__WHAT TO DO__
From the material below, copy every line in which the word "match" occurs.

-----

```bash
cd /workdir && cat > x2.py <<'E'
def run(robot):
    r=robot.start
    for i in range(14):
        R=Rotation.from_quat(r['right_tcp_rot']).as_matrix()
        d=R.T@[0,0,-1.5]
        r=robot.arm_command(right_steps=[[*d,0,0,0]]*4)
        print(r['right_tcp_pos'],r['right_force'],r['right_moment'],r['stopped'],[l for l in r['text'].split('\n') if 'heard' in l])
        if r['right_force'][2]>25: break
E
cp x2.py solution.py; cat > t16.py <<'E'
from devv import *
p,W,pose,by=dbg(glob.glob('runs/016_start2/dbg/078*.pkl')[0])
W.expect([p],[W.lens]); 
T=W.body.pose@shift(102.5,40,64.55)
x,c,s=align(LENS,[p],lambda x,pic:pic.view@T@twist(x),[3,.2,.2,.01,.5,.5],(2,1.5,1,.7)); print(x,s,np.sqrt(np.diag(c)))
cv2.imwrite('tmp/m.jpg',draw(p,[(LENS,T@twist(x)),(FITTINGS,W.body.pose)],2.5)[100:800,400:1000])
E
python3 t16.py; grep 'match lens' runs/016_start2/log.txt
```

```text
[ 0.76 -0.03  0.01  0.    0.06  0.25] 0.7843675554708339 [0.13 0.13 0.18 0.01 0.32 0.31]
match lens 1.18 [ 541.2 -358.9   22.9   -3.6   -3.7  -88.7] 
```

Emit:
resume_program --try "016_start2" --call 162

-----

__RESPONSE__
python3 t16.py; grep 'match lens' runs/016_start2/log.txt
match lens 1.18 [ 541.2 -358.9   22.9   -3.6   -3.7  -88.7] 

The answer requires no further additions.